With the recent victories of Xiomara Castro in Honduras, Gabriel Boric in Chile, and Pedro Castillo in Peru, Latin America is swinging to the left. But that makes the autocrats of the region all the more committed to staying in power, like Putin, by all means necessary.
Pushback against Democracy
Transnational civil society has a long and storied history. In Bury the Chains, Adam Hochschild has written eloquently of the transnational efforts to end the slave trade in the late eighteenth and early nineteenth century. The decolonization struggles of the post-war period were fueled by solidarity campaigns across borders. By the time that international human rights, environmental, and antiwar campaigns took center stage in the 1960s and 1970s, they had several successful models of international cooperation from which to draw.

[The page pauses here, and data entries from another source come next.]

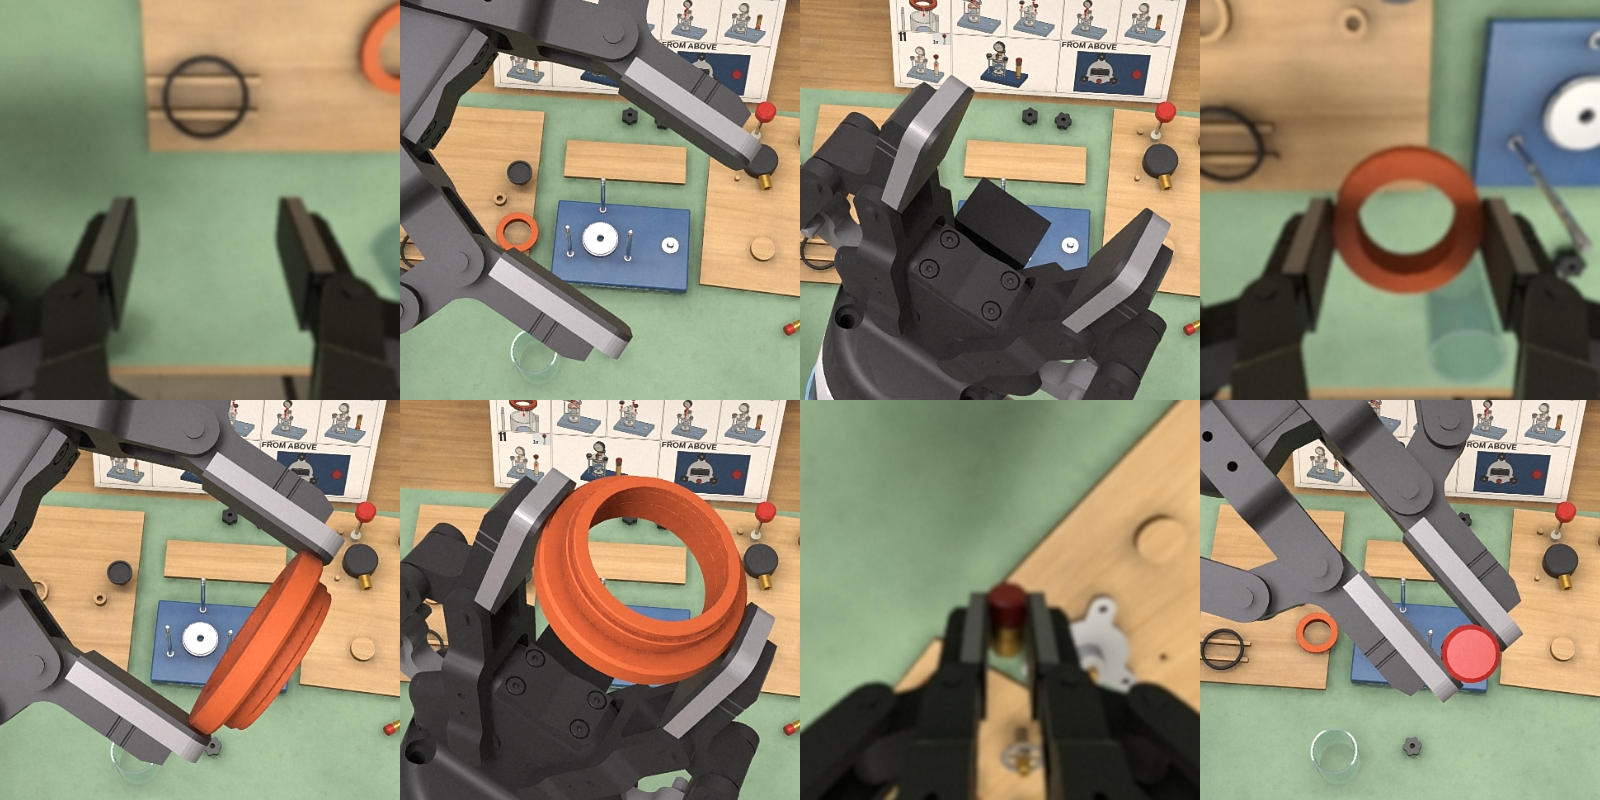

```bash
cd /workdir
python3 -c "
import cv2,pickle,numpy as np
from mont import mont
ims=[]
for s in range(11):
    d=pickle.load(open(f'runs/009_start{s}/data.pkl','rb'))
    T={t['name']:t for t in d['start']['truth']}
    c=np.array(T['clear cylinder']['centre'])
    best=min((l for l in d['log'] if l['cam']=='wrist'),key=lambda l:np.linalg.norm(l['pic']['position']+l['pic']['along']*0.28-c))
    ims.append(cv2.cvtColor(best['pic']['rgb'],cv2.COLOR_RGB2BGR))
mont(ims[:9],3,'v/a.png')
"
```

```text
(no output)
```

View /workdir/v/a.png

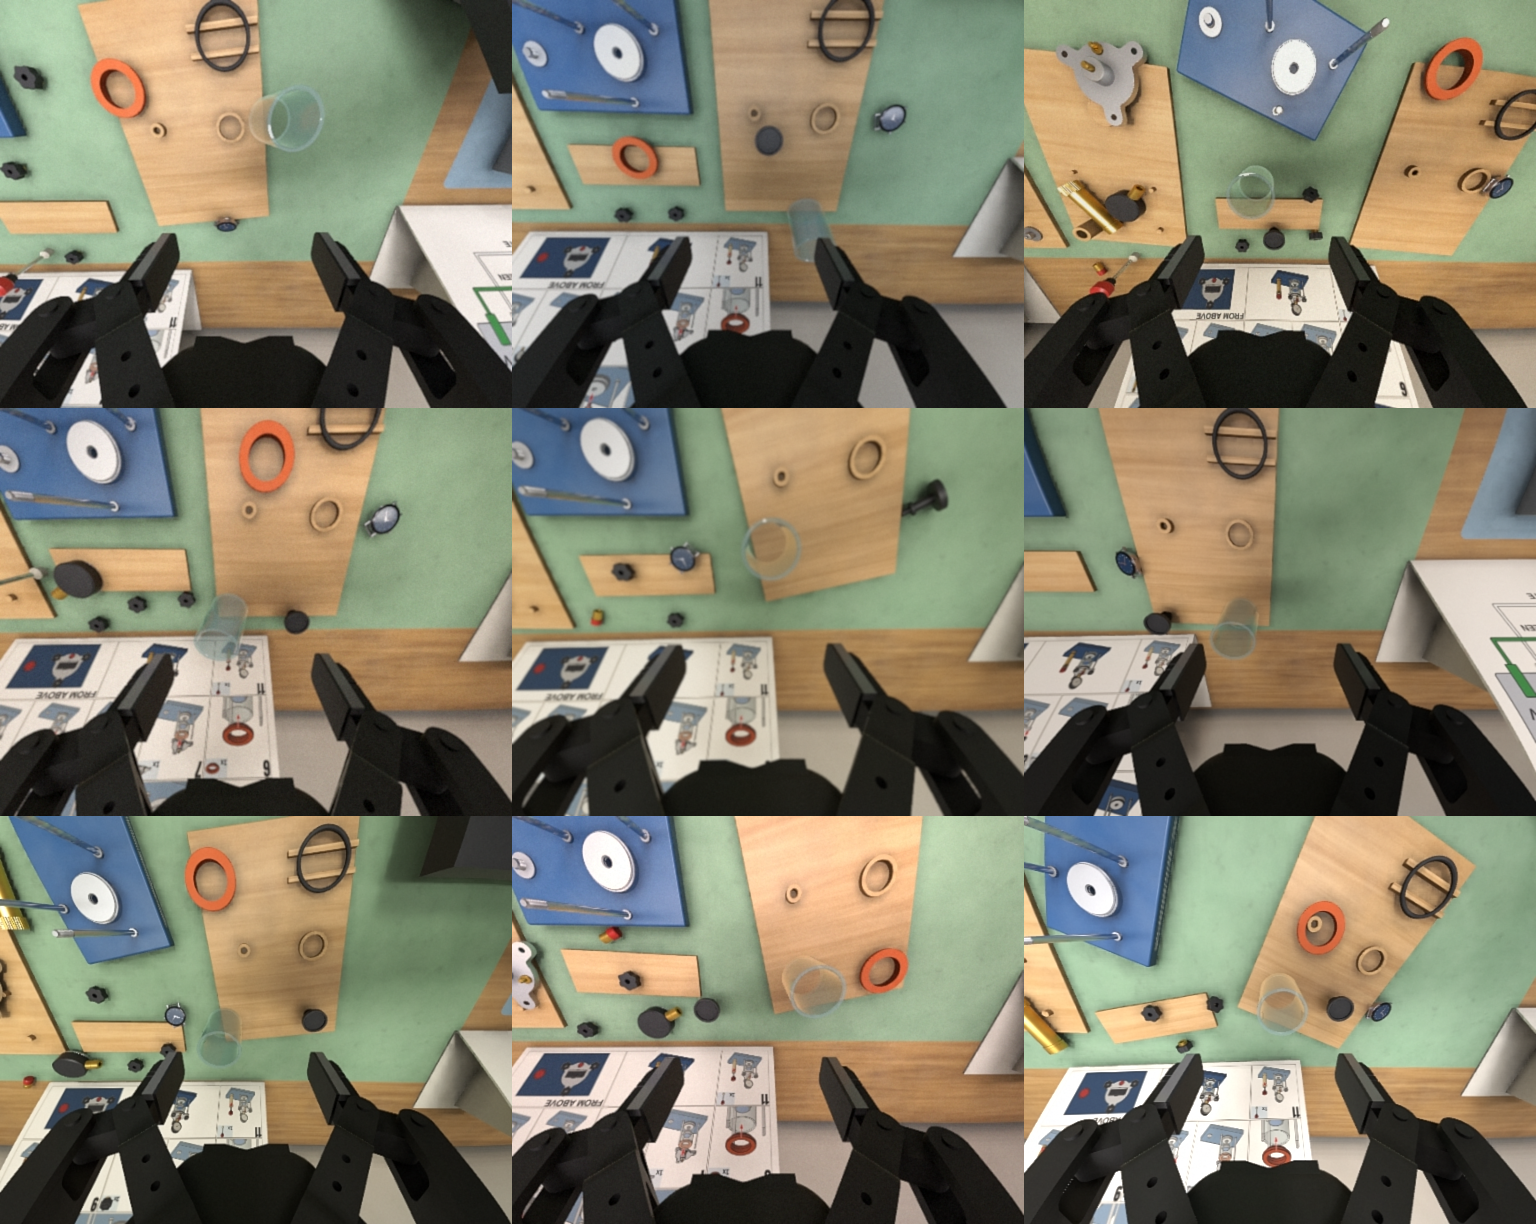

All of these efforts mobilized citizen power to hold states accountable to ethical principles of justice, transparency, peace, and so on. These movements have also created an ever-expanding body of international law with accompanying enforcement mechanisms like monitoring institutions and international criminal courts.
Autocrats might come and go but these international mechanisms will remain—or so reason activists and human rights lawyers and UN officials.
But these watchdogs never reckoned on the new crop of autocrats, who have even greater ambitions than simply rigging the systems at home so that they can rule indefinitely. The new autocrats also want to disrupt the very international institutions and mechanisms that have sought to contain and dismantle despotism around the world.
Of course, dissent will continue within countries. But if cut off from transnational support networks, domestic voices against local despots will be more easily isolated and suppressed. Meanwhile, no longer connected to local sources of information, international networks will weaken and eventually die.
The Roman Empire was problematic in so many ways—as is our current system of liberal internationalism—but it did build impressive infrastructure, promulgate a coherent set of laws, and stimulate a culture of proto-humanism. When the empire collapsed, those achievements largely crumbled to dust. Europe, at least, wouldn’t recover the lost ground for many centuries.
Right-wing leaders like Trump, Bolsonaro, and Orbán are the new barbarians at the gate. If we lose what we once assumed was an impregnable system of international law and transnational advocacy, it’s hard to imagine what will happen to the ever more marginalized voices of dissent. Such a Time of Troubles, full of lawlessness and violence, will spell trouble for us all.